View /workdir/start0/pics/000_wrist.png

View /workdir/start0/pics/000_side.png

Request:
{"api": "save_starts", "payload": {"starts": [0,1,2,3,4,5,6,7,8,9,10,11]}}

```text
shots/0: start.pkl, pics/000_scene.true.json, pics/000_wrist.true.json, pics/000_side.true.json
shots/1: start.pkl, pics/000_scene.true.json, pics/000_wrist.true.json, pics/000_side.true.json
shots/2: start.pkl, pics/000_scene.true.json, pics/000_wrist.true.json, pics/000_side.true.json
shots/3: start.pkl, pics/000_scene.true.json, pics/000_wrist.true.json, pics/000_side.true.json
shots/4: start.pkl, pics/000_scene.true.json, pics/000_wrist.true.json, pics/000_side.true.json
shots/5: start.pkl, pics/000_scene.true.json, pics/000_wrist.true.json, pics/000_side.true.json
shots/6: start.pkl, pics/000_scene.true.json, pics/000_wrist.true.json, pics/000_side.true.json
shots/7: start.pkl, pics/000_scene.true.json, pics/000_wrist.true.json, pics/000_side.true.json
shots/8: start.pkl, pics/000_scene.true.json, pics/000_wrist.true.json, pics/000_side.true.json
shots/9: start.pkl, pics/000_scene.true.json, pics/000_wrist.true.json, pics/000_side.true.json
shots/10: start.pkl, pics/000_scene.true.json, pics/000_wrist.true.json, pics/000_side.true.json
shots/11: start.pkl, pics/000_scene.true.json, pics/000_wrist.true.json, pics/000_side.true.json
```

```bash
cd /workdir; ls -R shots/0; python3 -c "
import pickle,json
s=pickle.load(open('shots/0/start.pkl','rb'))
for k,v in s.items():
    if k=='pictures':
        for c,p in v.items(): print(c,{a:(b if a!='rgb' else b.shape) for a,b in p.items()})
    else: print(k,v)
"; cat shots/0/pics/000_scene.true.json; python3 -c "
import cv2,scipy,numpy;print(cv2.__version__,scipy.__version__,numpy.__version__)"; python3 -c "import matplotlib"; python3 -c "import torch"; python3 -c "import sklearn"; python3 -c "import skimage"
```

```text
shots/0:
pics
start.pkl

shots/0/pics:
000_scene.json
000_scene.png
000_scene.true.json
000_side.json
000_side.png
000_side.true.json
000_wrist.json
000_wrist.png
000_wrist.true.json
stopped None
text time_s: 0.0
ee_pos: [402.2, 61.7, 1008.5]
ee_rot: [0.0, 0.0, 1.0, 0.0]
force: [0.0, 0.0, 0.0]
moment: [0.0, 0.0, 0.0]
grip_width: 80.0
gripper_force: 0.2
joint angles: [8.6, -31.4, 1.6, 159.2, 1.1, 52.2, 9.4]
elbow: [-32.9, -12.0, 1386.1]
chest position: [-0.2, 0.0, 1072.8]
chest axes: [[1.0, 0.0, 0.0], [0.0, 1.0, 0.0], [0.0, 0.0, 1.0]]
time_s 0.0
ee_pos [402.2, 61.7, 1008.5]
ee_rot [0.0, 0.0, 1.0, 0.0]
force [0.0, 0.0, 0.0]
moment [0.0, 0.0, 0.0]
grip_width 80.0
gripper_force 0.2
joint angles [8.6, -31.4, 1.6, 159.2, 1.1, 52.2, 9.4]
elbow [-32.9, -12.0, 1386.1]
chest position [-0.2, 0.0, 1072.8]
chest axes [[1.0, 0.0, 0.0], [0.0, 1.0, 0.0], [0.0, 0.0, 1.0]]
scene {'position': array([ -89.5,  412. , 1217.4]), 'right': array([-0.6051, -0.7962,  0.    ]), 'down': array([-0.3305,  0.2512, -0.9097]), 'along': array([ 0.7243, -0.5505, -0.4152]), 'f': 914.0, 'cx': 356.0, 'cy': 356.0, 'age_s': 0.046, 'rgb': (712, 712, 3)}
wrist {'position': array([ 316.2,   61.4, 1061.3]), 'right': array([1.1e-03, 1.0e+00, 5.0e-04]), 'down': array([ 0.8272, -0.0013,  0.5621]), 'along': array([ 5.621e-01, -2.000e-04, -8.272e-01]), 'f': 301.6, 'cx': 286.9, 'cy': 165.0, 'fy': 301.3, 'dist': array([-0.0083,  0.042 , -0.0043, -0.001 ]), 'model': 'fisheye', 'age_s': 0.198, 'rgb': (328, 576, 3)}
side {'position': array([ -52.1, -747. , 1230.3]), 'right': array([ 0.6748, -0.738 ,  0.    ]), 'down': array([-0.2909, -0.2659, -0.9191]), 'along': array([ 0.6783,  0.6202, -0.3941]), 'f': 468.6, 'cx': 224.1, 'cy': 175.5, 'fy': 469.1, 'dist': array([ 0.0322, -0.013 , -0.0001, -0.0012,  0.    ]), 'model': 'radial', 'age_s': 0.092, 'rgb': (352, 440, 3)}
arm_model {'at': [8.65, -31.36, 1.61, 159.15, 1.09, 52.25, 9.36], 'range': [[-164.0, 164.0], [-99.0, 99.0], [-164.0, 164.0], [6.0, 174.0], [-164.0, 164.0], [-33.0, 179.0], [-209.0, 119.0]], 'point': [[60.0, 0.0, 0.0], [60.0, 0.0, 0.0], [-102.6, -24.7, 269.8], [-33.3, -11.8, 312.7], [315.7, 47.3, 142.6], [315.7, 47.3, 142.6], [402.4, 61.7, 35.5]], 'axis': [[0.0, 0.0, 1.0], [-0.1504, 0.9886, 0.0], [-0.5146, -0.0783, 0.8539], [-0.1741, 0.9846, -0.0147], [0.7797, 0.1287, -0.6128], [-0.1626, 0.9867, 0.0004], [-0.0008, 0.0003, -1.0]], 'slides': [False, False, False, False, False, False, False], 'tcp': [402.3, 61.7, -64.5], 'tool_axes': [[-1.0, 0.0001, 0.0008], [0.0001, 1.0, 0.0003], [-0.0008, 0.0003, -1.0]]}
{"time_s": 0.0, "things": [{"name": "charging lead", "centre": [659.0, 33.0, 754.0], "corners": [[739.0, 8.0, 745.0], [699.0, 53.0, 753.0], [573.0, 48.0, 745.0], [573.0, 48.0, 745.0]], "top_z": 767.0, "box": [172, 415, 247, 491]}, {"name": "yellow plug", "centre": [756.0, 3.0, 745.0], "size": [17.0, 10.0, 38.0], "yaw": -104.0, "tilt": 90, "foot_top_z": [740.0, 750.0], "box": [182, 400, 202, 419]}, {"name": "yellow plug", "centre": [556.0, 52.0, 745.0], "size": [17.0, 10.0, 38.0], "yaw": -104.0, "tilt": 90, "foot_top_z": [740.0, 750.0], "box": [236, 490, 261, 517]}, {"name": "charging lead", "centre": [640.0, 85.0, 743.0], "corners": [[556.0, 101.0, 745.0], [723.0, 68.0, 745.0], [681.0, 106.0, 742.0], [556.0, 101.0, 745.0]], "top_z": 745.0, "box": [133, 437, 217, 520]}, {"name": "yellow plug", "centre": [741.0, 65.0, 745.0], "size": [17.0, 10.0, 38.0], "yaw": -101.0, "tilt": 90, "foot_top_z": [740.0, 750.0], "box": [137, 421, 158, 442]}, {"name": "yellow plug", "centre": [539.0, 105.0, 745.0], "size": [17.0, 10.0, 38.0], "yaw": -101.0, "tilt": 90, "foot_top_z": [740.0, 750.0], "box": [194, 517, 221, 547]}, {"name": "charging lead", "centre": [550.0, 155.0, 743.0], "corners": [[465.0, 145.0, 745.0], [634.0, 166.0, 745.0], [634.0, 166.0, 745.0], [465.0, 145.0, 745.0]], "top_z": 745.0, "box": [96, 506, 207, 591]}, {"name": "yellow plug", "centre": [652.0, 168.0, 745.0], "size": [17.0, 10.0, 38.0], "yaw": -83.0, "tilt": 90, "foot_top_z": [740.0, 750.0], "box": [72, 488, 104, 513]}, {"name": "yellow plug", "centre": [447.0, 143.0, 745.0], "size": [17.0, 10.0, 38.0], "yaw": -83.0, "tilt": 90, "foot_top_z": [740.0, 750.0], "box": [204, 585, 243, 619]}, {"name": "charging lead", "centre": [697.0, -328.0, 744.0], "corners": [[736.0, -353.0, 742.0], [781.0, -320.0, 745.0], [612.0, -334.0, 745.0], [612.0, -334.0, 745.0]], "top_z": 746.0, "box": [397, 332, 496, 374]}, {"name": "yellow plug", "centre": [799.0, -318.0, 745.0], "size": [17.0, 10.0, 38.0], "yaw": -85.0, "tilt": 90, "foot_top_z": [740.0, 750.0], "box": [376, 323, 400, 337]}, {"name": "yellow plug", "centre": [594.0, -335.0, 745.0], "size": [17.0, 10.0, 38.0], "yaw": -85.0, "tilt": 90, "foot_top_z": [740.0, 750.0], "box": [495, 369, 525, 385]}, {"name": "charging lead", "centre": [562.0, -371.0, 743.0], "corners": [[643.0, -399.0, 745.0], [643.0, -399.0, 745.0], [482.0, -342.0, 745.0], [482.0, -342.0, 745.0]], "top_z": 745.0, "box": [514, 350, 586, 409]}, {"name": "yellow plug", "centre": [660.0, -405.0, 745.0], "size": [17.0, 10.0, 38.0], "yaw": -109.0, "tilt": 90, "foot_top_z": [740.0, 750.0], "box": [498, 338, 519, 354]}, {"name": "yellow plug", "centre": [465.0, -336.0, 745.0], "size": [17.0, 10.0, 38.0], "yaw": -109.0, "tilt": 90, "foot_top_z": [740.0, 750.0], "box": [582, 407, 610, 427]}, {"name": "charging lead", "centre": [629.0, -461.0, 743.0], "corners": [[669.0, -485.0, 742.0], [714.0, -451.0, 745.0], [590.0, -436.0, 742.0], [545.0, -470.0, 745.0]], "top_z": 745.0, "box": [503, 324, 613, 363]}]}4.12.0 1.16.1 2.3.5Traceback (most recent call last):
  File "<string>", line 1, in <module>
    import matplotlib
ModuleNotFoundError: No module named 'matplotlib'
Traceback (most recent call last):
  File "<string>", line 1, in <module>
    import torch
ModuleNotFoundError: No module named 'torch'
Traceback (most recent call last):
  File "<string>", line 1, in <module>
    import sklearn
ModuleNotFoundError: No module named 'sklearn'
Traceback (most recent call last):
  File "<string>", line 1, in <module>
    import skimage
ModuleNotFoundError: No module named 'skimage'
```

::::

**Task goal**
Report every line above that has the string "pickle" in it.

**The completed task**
import pickle,json
s=pickle.load(open('shots/0/start.pkl','rb'))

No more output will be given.